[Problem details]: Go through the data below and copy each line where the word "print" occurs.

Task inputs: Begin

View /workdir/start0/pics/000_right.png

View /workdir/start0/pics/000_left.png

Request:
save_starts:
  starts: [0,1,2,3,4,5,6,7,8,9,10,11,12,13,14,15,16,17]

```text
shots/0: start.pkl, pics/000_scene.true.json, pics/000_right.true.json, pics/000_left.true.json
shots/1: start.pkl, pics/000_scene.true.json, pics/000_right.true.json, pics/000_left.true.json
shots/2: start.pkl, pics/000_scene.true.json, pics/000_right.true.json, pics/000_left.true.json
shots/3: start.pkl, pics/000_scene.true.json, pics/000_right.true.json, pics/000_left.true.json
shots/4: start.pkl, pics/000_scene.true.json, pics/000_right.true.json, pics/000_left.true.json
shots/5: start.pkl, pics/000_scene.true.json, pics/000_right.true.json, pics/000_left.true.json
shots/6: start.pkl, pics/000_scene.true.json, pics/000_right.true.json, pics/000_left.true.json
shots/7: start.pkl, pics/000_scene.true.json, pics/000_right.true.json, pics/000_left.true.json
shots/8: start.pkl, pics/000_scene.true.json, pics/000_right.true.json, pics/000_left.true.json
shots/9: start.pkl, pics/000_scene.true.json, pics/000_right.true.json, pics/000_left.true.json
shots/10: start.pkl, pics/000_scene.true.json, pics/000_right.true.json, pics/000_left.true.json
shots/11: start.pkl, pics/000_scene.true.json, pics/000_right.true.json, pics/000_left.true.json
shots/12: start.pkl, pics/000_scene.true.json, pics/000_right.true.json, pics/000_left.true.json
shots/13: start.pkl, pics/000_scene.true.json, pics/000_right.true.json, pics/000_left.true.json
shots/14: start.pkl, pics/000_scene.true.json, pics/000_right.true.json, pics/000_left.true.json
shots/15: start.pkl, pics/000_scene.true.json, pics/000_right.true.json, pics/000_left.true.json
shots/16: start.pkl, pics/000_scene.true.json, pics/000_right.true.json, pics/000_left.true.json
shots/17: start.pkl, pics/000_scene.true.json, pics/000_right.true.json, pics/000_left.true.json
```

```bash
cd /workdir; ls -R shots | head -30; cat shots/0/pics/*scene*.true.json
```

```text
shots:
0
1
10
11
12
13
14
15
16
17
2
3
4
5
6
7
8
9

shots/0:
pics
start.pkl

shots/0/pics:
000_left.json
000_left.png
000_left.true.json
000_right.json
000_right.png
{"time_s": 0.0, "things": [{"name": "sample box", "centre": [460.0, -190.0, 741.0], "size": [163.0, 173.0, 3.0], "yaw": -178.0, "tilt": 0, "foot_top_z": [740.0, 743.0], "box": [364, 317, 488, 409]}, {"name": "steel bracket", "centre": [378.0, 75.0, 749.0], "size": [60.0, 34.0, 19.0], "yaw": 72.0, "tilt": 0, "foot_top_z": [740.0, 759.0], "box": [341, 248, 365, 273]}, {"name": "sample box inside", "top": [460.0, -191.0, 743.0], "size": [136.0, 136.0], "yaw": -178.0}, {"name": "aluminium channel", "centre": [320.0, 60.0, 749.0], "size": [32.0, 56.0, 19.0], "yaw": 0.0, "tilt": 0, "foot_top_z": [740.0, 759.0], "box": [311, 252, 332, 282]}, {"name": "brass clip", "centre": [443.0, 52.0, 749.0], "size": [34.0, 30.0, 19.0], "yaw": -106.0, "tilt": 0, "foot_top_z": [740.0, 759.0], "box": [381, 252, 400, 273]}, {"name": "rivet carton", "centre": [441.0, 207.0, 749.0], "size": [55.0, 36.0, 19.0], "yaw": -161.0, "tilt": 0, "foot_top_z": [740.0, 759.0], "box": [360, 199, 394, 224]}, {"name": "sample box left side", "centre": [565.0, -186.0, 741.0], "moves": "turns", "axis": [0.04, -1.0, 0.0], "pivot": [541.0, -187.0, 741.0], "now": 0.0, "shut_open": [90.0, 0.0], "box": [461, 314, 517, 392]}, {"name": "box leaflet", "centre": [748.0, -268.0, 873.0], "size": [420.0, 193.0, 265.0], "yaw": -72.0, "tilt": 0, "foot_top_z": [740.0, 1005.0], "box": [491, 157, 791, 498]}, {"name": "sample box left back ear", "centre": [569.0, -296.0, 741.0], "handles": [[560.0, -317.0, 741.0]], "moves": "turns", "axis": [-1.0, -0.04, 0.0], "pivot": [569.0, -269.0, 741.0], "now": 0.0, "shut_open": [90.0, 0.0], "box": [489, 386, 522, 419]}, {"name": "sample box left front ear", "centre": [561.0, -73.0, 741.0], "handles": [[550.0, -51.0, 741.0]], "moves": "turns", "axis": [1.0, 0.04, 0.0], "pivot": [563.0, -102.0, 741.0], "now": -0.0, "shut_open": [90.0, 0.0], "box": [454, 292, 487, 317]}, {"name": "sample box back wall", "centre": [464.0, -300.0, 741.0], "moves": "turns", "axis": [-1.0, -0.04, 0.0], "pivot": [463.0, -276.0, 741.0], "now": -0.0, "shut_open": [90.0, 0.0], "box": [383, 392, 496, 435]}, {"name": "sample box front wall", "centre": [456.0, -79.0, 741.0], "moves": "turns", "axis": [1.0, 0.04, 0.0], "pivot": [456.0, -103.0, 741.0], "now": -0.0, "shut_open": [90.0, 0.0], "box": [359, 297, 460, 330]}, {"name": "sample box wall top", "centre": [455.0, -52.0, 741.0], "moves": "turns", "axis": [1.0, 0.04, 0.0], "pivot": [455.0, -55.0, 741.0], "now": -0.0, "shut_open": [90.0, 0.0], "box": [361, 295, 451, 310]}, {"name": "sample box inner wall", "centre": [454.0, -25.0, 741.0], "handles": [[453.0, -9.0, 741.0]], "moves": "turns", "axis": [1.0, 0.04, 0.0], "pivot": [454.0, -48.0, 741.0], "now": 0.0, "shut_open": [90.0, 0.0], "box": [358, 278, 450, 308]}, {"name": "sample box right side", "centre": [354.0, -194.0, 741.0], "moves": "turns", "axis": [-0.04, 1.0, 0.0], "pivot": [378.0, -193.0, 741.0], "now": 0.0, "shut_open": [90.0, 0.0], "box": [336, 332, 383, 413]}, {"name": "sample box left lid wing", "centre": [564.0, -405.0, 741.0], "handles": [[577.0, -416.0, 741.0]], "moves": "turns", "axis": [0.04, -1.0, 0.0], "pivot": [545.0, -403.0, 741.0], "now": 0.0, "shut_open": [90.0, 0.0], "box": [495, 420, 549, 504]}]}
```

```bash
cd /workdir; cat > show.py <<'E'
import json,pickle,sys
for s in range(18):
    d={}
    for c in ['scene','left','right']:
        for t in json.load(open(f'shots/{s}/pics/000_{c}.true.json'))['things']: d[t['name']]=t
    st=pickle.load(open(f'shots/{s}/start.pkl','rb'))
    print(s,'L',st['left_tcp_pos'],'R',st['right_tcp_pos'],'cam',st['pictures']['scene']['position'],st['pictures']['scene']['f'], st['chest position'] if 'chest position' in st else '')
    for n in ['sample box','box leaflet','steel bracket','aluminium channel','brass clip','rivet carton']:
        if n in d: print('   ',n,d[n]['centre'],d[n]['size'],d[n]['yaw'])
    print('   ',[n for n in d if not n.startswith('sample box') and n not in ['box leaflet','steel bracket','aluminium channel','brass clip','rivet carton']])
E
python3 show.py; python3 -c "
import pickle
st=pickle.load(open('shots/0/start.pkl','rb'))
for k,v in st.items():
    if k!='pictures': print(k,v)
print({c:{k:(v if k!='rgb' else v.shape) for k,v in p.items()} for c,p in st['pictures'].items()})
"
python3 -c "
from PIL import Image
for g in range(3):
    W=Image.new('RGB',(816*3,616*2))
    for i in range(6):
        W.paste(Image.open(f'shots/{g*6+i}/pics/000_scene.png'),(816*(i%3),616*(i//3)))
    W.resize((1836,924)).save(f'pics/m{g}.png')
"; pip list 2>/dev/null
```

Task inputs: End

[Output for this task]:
    print(s,'L',st['left_tcp_pos'],'R',st['right_tcp_pos'],'cam',st['pictures']['scene']['position'],st['pictures']['scene']['f'], st['chest position'] if 'chest position' in st else '')
        if n in d: print('   ',n,d[n]['centre'],d[n]['size'],d[n]['yaw'])
    print('   ',[n for n in d if not n.startswith('sample box') and n not in ['box leaflet','steel bracket','aluminium channel','brass clip','rivet carton']])
    if k!='pictures': print(k,v)
print({c:{k:(v if k!='rgb' else v.shape) for k,v in p.items()} for c,p in st['pictures'].items()})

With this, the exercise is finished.